Leigh, D., Watkins, R., & Gunawardena, J.. (2020). Parsing Science – The minds of single-celled organisms. figshare. https://doi.org/10.6084/m9.figshare.12006792

Music

What’s The Angle? by Shane Ivers

Transcript

Jeremy Gunawardena: How on Earth from pure stochasticity does the organism or evolution find a way to get a probability that’s so close to a half?

Doug Leigh: This is Parsing Science: The unpublished stories behind world’s most compelling science as told by the researchers themselves. I’m Doug Leigh.

Ryan Watkins: And I’m Ryan Watkins. Today, in episode 70 of Parsing Science, we’re joined by Jeremy Gunawardena from the Department of Systems Biology at Harvard Medical School. He’ll discuss his research replicating an experiment originally conducted over a century ago, confirming that a single-cell organism – with no neurons – is capable of surprisingly complex decision-making behaviors … which may constitute “cognition.” Here’s Jeremy Gunawardena.

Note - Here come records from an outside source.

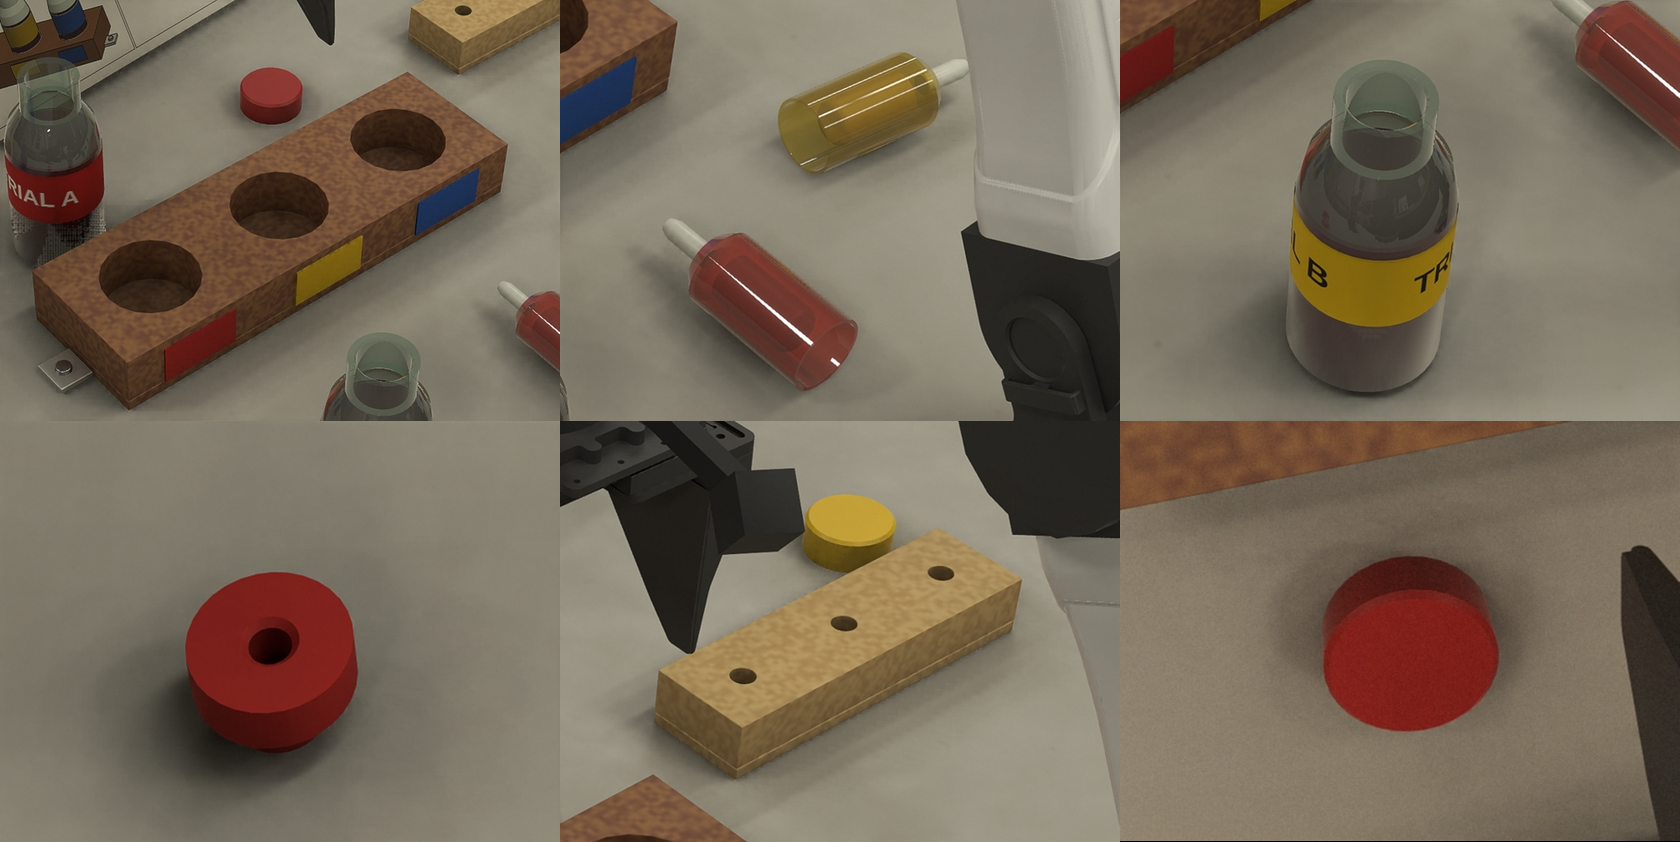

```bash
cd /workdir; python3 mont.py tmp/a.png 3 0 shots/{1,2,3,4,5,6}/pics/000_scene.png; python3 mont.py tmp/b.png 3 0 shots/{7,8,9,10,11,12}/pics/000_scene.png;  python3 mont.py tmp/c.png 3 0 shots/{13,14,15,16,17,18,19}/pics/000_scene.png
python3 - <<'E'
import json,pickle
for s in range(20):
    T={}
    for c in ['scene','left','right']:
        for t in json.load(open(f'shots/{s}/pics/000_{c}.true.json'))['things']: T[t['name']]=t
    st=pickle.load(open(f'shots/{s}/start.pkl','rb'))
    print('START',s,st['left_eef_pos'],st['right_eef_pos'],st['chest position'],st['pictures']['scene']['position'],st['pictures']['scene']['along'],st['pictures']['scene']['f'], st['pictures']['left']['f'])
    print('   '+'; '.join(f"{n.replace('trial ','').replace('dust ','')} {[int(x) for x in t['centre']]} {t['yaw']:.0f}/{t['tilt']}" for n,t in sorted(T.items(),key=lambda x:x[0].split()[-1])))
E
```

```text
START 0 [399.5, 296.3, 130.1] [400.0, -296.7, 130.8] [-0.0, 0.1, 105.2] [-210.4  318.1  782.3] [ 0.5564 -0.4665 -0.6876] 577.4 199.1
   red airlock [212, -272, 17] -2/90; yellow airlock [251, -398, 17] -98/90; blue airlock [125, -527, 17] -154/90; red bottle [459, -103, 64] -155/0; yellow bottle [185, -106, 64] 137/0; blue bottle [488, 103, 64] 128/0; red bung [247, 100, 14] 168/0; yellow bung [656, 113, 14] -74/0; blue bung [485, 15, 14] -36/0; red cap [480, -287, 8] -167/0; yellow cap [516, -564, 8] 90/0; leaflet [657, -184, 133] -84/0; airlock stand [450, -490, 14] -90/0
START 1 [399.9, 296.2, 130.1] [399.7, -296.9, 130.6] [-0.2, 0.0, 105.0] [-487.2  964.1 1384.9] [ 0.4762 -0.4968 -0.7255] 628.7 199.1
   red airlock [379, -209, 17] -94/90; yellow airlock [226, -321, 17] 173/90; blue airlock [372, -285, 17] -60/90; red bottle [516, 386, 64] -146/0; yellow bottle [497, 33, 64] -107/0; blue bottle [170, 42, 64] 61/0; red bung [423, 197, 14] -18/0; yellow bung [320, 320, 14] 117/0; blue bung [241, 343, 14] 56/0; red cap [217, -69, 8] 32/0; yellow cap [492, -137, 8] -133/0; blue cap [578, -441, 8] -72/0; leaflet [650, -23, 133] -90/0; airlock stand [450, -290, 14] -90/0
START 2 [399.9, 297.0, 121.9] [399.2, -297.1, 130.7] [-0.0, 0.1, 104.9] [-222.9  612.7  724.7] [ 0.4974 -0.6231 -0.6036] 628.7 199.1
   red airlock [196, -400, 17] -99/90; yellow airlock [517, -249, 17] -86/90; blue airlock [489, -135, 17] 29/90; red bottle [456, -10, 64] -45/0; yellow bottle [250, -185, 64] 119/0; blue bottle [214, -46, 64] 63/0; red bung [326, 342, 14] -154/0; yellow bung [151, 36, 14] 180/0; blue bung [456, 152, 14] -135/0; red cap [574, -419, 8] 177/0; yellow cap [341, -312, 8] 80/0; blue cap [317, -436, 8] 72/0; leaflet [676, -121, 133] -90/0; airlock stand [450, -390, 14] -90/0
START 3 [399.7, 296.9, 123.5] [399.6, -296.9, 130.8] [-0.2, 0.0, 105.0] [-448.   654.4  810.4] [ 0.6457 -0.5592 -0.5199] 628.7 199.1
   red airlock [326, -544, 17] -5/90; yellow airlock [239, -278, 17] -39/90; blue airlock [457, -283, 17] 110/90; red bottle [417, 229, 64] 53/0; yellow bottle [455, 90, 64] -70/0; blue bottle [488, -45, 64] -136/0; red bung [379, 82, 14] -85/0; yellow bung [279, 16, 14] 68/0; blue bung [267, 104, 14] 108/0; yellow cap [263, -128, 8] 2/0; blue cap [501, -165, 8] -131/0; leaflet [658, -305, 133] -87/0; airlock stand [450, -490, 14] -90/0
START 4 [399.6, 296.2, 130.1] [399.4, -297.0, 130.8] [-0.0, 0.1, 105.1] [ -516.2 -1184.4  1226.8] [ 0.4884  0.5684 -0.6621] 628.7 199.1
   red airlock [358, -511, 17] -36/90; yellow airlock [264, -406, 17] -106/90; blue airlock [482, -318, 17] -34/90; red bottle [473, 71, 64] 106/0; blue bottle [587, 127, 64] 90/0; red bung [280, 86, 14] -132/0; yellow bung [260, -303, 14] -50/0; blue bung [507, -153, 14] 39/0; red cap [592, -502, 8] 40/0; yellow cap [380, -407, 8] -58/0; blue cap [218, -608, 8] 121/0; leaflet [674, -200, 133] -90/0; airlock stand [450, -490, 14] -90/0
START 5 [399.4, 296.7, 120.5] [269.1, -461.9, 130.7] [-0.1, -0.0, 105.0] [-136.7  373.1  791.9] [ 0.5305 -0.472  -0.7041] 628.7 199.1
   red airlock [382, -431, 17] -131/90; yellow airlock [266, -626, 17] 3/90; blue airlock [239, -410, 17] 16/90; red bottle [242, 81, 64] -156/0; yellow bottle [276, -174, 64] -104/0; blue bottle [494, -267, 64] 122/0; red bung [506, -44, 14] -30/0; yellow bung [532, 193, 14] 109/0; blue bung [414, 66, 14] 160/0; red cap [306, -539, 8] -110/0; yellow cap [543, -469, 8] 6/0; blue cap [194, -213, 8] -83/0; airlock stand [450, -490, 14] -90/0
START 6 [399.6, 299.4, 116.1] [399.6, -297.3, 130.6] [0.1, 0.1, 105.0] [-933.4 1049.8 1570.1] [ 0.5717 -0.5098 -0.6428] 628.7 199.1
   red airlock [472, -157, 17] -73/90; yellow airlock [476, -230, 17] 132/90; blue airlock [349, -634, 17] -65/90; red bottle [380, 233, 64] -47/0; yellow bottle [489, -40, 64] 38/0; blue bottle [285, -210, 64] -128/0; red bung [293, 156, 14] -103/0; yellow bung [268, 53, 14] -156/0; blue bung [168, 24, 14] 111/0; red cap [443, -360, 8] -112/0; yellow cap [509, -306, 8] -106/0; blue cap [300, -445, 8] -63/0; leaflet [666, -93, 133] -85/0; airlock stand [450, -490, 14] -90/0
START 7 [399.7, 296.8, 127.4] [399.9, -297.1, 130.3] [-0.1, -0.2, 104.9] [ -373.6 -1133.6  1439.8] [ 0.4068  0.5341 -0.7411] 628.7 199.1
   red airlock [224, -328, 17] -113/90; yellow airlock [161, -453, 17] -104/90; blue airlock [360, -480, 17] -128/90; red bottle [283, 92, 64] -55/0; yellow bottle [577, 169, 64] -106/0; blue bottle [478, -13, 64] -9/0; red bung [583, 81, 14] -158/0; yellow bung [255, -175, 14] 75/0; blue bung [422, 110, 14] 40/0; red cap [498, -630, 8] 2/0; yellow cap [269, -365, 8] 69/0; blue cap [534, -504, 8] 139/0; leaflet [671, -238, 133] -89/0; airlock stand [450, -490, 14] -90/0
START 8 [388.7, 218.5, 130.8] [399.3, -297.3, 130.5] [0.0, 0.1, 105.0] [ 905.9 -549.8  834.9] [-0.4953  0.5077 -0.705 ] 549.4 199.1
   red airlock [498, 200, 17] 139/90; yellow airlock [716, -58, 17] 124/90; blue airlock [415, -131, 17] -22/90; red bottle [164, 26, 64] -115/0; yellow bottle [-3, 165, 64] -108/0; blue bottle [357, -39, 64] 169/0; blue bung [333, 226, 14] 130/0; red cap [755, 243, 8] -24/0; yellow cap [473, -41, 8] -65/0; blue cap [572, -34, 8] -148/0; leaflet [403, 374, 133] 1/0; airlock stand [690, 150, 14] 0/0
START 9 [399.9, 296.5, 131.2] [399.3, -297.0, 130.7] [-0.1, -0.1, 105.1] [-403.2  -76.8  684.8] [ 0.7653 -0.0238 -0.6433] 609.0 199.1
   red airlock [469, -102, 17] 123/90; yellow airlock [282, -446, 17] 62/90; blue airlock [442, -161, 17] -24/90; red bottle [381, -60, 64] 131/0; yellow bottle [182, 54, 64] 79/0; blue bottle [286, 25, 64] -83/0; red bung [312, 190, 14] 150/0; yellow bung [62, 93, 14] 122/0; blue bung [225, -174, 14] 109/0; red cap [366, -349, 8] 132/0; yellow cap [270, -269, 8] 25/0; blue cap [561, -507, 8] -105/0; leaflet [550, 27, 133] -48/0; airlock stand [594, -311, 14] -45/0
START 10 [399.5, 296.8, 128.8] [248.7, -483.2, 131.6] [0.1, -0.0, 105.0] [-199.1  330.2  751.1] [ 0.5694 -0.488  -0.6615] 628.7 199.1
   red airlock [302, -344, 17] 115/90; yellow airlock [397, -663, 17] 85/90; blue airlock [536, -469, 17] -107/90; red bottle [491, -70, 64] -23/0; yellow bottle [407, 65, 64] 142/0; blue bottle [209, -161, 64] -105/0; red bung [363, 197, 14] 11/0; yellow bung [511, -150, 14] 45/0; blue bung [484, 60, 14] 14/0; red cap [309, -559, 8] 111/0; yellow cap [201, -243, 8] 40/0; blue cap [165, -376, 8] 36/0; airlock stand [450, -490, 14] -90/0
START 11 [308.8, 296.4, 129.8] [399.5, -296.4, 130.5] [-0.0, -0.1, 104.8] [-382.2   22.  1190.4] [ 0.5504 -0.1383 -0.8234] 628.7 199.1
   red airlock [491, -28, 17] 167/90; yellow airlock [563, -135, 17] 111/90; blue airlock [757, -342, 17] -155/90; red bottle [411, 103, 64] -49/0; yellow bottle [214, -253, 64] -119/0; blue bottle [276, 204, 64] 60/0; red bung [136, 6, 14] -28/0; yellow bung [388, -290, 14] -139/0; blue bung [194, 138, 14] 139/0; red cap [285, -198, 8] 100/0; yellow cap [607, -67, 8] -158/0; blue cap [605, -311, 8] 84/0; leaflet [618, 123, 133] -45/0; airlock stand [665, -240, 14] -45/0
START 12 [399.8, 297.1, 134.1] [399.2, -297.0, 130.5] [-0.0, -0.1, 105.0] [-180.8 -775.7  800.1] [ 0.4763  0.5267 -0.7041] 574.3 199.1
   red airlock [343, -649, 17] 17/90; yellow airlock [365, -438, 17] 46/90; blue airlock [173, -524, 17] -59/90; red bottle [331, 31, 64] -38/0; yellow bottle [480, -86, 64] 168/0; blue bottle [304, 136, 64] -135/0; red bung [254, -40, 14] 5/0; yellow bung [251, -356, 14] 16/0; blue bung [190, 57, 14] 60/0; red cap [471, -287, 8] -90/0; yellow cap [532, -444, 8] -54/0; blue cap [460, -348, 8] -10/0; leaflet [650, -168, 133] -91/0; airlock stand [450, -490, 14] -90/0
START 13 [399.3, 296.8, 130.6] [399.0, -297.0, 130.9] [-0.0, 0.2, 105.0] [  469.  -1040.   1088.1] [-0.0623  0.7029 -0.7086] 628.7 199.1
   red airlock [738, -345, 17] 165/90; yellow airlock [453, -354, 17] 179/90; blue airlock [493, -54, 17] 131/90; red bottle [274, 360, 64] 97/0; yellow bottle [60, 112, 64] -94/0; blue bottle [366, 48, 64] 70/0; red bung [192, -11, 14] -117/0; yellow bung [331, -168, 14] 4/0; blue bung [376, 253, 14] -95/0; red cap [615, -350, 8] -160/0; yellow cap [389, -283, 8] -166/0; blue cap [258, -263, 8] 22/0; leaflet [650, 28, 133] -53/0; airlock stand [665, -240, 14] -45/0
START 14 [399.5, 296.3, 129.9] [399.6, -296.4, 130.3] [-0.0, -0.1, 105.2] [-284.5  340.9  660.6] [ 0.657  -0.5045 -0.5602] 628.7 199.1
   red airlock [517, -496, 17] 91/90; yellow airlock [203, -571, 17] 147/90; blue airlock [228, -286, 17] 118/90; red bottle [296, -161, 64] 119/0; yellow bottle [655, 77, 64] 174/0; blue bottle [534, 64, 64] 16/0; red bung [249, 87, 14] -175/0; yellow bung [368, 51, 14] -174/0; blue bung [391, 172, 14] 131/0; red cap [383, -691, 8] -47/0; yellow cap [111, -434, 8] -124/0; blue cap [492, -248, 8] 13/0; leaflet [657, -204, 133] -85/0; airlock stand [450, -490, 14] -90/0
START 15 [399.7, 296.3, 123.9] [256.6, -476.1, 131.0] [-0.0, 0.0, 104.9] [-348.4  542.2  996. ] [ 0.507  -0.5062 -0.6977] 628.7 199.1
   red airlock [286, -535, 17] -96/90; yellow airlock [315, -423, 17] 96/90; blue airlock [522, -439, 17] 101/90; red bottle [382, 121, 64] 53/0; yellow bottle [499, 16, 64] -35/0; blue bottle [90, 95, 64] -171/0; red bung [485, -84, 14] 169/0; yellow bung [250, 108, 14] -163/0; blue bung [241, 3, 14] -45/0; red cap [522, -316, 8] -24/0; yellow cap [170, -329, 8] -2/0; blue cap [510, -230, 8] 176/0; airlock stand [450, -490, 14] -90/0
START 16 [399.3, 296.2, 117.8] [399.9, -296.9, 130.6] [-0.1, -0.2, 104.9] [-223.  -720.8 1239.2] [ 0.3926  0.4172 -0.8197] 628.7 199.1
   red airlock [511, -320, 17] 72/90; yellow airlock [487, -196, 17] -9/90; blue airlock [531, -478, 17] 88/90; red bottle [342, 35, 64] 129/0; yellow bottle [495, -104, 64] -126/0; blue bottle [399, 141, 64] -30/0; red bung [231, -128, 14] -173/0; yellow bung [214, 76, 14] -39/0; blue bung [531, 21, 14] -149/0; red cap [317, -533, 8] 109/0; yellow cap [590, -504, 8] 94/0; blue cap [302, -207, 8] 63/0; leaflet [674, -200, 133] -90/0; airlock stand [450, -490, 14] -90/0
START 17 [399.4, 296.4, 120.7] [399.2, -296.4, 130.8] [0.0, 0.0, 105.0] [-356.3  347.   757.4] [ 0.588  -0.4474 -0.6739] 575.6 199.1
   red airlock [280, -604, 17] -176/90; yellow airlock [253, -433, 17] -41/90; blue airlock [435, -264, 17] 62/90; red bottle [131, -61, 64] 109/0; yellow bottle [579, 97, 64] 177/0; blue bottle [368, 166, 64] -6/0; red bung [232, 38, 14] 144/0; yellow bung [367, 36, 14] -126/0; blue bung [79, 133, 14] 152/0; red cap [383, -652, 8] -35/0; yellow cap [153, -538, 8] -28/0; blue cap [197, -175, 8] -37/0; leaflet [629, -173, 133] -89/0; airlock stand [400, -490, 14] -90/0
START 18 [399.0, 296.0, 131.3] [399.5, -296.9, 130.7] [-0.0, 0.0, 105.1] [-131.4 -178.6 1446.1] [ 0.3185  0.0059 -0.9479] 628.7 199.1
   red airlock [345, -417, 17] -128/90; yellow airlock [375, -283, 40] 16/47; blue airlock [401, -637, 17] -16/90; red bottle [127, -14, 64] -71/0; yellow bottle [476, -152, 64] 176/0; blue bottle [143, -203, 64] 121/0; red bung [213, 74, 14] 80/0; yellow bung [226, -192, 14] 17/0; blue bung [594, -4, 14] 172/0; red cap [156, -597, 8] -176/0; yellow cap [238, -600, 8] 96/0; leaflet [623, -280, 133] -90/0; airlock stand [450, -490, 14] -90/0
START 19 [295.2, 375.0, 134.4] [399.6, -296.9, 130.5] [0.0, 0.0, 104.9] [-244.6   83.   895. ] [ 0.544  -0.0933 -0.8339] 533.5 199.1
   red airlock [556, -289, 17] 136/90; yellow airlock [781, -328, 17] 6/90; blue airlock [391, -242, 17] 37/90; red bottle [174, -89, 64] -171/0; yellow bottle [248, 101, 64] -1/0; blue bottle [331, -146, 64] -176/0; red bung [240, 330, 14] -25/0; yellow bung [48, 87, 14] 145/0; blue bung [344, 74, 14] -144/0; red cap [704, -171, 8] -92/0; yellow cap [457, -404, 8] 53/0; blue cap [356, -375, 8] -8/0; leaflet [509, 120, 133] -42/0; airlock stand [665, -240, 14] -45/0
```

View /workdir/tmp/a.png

Gunawardena: I’m Jeremy Gunawardena. I’m an associate professor in the Department of Systems Biology at Harvard Medical School. I was born in Sri Lanka … Ceylon, as it was called at the time. I grew up in England. My father was in the Foreign Service. We got transferred to England and England became home. And in fact, I was a pure mathematician. At the time I was doing pure maths. If anybody had told me I would be working in a medical school and studying biology, I would have fallen off my chair laughing. One of my problems is a pure mathematician – I don’t know if it was a problem – but it made me a little bit different from some of my colleagues was that I loved pure mathematics. I loved it’s rigor and clarity and beauty. But I also wanted to have some impact in the world. That schizophrenia never left me and it took me sort of sideways because … I was a postdoc at University of Chicago and we’re just setting up a computer science program there and I got sort of sidetracked into teaching computer science. And that was just, you know, a hobby. It wasn’t work. Maths was work and computer science was play. But teaching computer science sort of opened my eyes to the idea that pure mathematics could be used to study very complicated complex systems. And that took me into industry for a while. And it took me a while to realize that computing systems: they’re great fun, they’re complicated, but they’re not really complex. And that realization sort of came about roughly about the time when the genome projects were starting. And I suddenly sort of wake up to this idea that complexity is really to be found in the living world and that biology is the source of it. And I didn’t actually think I was going to leave industry, but I had opportunity to come to Harvard as a visitor. And that was one of those experiences that completely change my own thinking. I realized that all the things I thought were interesting were actually wrong – or the wrong direction to take – and ultimately led to the position I have here, where I find myself, you know, sort of immersed in a biological world and trying to make sense of it with tools from mathematics.

Leigh: The single-celled organism that Jeremy and his team experimented with is called Stentor roeseli. As neither Ryan nor I had previously heard of them, we started out by asking Jeremy to tell us more about what they’re like, and what’s so striking about their behavior.